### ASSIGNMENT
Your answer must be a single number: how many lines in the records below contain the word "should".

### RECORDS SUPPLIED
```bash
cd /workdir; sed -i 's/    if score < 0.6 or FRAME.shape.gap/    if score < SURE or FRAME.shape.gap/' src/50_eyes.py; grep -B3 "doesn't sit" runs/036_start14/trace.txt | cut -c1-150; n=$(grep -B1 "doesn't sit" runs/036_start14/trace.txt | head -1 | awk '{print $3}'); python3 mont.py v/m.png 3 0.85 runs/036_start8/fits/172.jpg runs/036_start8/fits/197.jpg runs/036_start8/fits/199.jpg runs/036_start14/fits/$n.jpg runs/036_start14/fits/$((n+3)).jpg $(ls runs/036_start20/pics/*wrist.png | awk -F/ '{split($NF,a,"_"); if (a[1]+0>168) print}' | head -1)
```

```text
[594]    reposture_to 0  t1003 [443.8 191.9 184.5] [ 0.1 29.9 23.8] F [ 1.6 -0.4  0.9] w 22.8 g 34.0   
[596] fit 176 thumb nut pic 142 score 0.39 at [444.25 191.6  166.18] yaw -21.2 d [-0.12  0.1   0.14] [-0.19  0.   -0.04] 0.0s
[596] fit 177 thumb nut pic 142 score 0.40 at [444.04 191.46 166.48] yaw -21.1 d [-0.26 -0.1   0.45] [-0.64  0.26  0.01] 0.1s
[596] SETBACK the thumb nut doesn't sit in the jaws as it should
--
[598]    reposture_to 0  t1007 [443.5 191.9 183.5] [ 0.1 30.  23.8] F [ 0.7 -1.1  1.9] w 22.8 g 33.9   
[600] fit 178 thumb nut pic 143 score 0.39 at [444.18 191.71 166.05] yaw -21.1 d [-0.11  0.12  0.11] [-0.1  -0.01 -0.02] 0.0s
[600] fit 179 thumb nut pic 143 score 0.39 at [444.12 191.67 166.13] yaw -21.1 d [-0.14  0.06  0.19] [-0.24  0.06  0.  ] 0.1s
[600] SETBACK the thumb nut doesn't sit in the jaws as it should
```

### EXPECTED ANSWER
2